Thursday, June 1, 2017

The Dark Forest / Cixin Liu

The Dark Forest
(Three-Body Problem #2)
by Cixin Liu
trans Joel Martinson

science fiction

copyright 2008
read in June 2017

rated 5/10: readable but only if there's nothing else

It's taken me quite a few months to read this book. Months of reading a bit then reading another book... Coming back, reading a bit more, reading another book. Admittedly, that's not just because it's a tedious book.

I read Dark Forest on my tablet. One, I prefer to read a "paper" book. Two, I share the tablet. When I can't get the tablet, I read another book.

But, yes, this book is tedious.

A fellow reader agrees that this book is tedious. He blames it on the translator. The third in the series is, he tells me, far better. Due to a better translator. I hope that's true. I won't rush to find out.

There's some interest from the Chinese view of life. Much more dependence on central organisation and control than I would expect in a Western novel. Also some poetic imagery which is... well... unexpected.

As a very small example of the Chinese view: the main character is married and has one child. There is no suggestion that there will ever be a second child. Is this a possibly unconscious acceptance, by the author, of China's current one-child policy?

The core of the book is hard science. Not just "physical" science. There are many words devoted to deep thinking on life, the universe... and ethical behaviour.

Given, for example, that you are in a room full of people who are told to twiddle their thumbs for 30 minutes. If all of them twiddle for the full 30 minutes, they all share 100 currency units. If one jumps up and shouts, Me! Me! Me! then that person gets all the money. If more than one jump up and shout Me! Me! Me! then nobody gets anything. What do you do?

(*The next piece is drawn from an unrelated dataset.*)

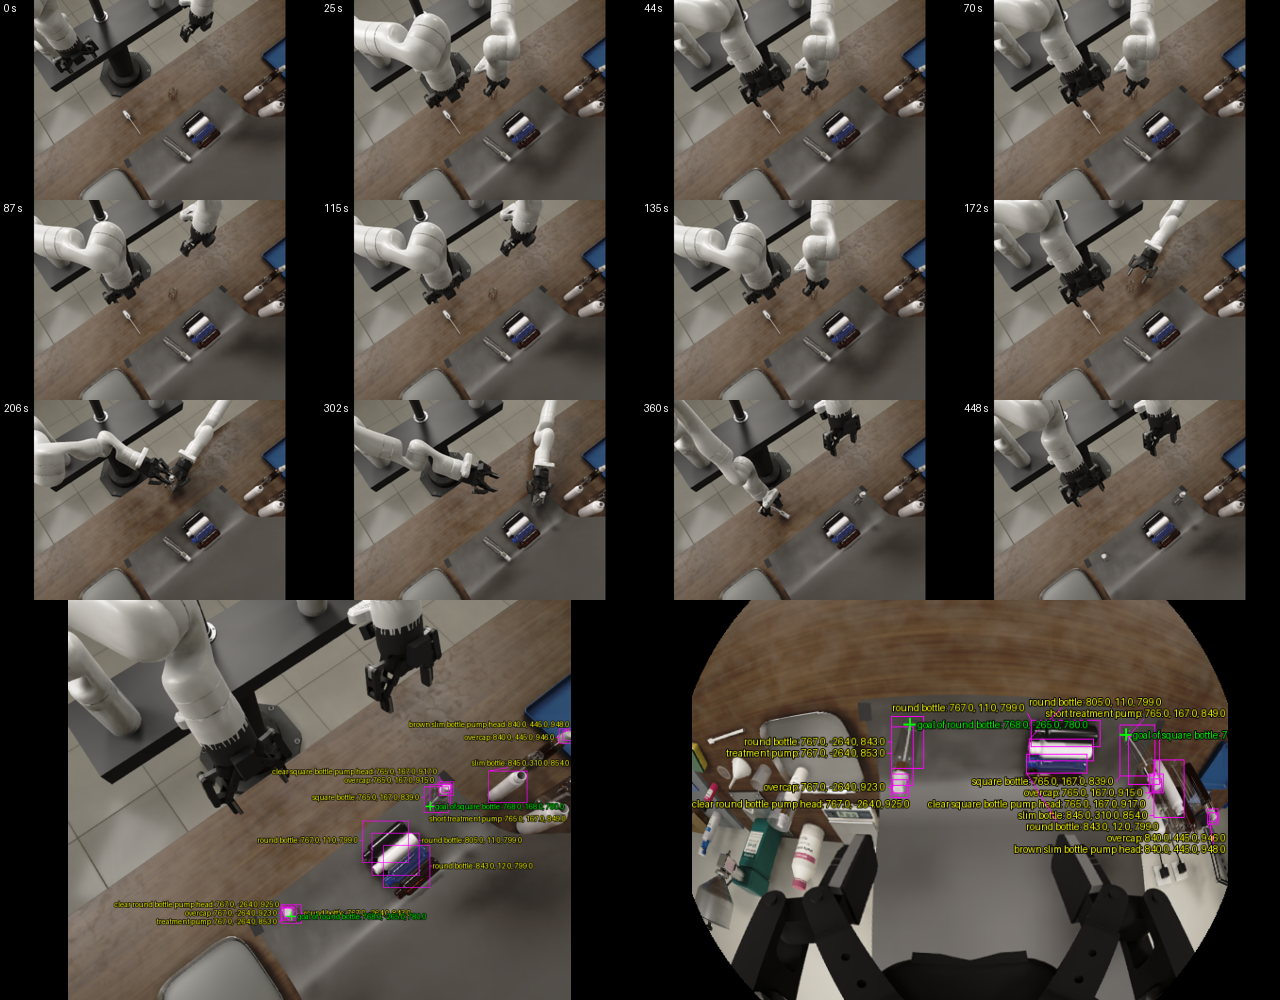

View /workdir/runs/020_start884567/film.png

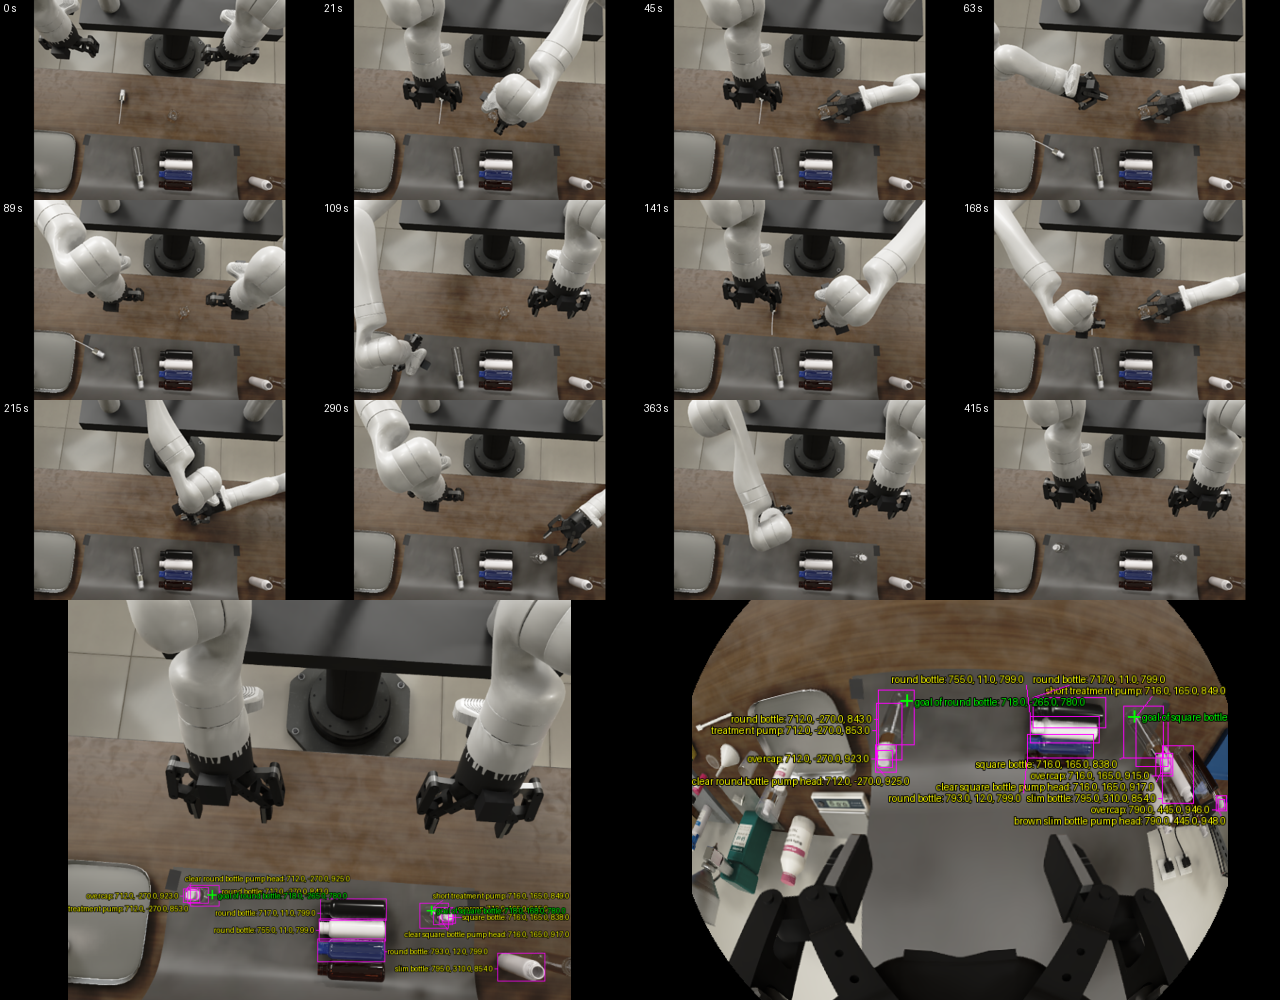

Another major problem is the "dark forest" of the title. I've read about it before, as one possibility of existence within the universe. It's a serious problem. I hope that it is solved in the third book.

But there is an awful lot of tedious verbiage to wade through, to get to the small number of very interesting concepts.

There's also an awful lot of characters to remember. Okay, I have extra problems because many of the names are Chinese and I have trouble remembering them. There are several -- not many -- female characters. I don't have an automatic recognition of their names as being female. It takes an extra moment to remember -- or logically deduce -- who they are.

Still, the different style, the different assumptions, are part of the pleasure of reading a book from a different (to my own) culture. The major difficulty is that this particular culture seems to like using a lot of words.

Give it a go. The basic ideas are good. But allow a lot of time to read this book. And read it in a situation which does not encourage falling asleep while reading.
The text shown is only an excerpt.